Algo dentro de mí se retorció. Sentí la necesidad de que me mirara. Se me había pasado el efecto del Everclear, porque no estaba tan borracha como necesitaba: lo bastante como para que no me importara nada.

Aaron chasqueó los dedos frente a la cara de Miles. Este parpadeó y achicó los ojos, enfadado. Me vio y su mirada era tan seductora que sentí como si me hubiera quedado sin aire en los pulmones.

Me observó de arriba abajo y su labio se torció en un gesto de disgusto. De repente, me hizo sentir como si fuera demasiado insignificante como para respirar el mismo aire que él.
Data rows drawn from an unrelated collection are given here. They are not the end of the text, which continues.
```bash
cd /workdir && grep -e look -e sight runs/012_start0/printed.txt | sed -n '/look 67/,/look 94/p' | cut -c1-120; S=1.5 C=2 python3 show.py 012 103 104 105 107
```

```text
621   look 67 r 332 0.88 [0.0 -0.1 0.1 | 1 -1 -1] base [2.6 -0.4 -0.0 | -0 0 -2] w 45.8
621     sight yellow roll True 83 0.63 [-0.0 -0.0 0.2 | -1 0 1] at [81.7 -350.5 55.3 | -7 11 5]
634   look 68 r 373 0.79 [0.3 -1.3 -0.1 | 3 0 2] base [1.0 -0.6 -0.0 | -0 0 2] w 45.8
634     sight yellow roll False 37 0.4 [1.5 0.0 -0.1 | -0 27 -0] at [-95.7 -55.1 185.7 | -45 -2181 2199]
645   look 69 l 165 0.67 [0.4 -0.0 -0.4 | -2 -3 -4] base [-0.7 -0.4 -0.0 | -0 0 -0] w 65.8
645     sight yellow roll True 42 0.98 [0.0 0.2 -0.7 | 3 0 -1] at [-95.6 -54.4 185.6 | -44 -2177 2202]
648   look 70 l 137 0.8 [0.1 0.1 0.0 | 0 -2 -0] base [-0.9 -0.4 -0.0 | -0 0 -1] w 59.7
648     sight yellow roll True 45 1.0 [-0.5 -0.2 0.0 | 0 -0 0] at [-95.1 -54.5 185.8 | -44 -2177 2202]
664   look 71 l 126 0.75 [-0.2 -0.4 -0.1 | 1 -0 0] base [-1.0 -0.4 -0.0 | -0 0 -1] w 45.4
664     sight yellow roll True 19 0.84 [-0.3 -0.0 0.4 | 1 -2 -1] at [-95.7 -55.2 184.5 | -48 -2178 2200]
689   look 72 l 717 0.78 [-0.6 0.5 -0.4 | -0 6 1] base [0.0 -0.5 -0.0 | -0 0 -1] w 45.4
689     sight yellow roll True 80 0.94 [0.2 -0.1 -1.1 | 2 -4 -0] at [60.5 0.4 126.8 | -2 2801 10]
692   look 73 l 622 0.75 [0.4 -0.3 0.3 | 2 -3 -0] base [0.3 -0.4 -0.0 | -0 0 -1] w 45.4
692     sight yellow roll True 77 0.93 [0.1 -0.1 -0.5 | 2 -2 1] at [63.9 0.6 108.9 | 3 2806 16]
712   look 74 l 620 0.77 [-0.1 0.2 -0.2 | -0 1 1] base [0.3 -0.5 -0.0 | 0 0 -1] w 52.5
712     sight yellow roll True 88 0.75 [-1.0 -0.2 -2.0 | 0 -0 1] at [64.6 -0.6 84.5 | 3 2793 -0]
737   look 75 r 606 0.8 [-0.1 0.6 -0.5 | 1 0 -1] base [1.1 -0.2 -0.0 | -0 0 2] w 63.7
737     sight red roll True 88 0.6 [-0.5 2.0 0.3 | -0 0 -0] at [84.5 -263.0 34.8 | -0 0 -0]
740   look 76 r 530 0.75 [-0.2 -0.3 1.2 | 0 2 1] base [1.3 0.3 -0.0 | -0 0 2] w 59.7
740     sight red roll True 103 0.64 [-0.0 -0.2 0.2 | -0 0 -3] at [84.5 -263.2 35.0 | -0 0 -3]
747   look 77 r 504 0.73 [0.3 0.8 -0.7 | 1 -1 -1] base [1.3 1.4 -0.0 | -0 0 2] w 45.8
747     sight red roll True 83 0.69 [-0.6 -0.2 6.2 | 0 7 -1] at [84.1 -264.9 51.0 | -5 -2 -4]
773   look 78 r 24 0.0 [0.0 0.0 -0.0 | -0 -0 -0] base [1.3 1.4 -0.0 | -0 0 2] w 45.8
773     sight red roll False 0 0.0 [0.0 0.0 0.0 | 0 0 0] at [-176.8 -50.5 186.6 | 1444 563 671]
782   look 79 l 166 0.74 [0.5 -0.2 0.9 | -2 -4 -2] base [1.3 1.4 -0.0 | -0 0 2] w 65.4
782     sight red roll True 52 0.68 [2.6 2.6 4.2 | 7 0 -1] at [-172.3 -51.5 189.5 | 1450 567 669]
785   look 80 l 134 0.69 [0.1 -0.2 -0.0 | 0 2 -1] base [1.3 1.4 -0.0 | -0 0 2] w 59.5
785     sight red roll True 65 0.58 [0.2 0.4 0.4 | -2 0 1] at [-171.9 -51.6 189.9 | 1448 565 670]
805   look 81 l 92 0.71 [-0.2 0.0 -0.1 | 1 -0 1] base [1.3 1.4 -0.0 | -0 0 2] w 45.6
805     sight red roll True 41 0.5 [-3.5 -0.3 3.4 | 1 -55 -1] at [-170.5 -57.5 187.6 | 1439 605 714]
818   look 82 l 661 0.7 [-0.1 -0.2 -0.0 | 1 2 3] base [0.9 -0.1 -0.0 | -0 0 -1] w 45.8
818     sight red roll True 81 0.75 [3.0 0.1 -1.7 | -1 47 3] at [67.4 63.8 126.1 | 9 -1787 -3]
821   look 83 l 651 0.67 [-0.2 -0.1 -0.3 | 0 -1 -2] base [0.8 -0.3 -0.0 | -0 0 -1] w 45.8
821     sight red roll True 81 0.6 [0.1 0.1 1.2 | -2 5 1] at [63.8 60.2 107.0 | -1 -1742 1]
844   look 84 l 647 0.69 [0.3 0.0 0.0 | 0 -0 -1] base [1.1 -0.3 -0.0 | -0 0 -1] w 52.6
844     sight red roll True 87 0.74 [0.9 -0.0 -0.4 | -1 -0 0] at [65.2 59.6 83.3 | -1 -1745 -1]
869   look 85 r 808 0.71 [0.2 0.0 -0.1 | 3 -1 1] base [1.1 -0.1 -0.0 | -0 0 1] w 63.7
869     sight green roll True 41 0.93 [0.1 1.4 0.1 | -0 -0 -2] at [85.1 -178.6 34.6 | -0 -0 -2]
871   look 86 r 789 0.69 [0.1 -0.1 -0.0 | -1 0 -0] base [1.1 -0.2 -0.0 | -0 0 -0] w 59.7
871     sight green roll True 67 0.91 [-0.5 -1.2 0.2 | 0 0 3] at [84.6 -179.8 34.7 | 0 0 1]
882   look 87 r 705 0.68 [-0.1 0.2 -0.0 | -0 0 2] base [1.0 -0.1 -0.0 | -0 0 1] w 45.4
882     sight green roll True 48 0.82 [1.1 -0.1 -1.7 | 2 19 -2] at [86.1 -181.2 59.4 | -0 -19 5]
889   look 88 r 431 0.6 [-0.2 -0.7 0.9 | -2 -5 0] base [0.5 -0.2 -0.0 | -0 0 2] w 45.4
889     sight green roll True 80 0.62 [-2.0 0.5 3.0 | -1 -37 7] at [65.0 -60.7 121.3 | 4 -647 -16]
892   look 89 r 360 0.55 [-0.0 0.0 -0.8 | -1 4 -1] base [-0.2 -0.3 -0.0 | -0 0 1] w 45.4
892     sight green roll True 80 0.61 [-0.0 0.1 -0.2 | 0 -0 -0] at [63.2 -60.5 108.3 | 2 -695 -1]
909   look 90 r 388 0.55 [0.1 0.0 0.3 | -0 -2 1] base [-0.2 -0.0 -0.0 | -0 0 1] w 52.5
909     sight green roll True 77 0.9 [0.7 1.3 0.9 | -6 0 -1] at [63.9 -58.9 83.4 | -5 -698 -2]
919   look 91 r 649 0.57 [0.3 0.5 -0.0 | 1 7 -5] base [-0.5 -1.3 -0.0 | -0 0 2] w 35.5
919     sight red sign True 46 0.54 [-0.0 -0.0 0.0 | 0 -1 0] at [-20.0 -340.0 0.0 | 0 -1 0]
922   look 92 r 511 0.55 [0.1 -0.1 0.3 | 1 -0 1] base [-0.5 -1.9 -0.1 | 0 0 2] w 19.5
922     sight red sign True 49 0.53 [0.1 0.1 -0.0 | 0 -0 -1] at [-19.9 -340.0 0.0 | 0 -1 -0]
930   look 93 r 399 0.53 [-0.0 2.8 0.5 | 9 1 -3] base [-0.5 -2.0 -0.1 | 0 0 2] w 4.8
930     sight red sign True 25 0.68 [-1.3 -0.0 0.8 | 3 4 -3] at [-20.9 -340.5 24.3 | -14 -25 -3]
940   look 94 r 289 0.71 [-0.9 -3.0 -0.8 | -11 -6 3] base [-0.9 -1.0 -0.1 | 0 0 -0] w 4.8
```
—¿Cómo dices que te llamas?

—Lia.

Emitió un «Mmm» y volvió a concentrarse en el juego.

Vale.

Genial.

Desanimada, miré a Aaron.

Este me devolvió una sonrisa cálida, que compensó la falta de modales de su amigo, y murmuró:

—No le llaman Sargento Capullo por nada.

—¿Ah, sí?

—Sí. Cuando entramos en la fraternidad nos dan motes. Yo soy Gluppy.

Y me contó por qué lo llamaban así, aunque no presté demasiada atención. Miraba a Aaron, pero seguía molesta por el comportamiento altanero de su amigo. ¿Qué problema tenía conmigo?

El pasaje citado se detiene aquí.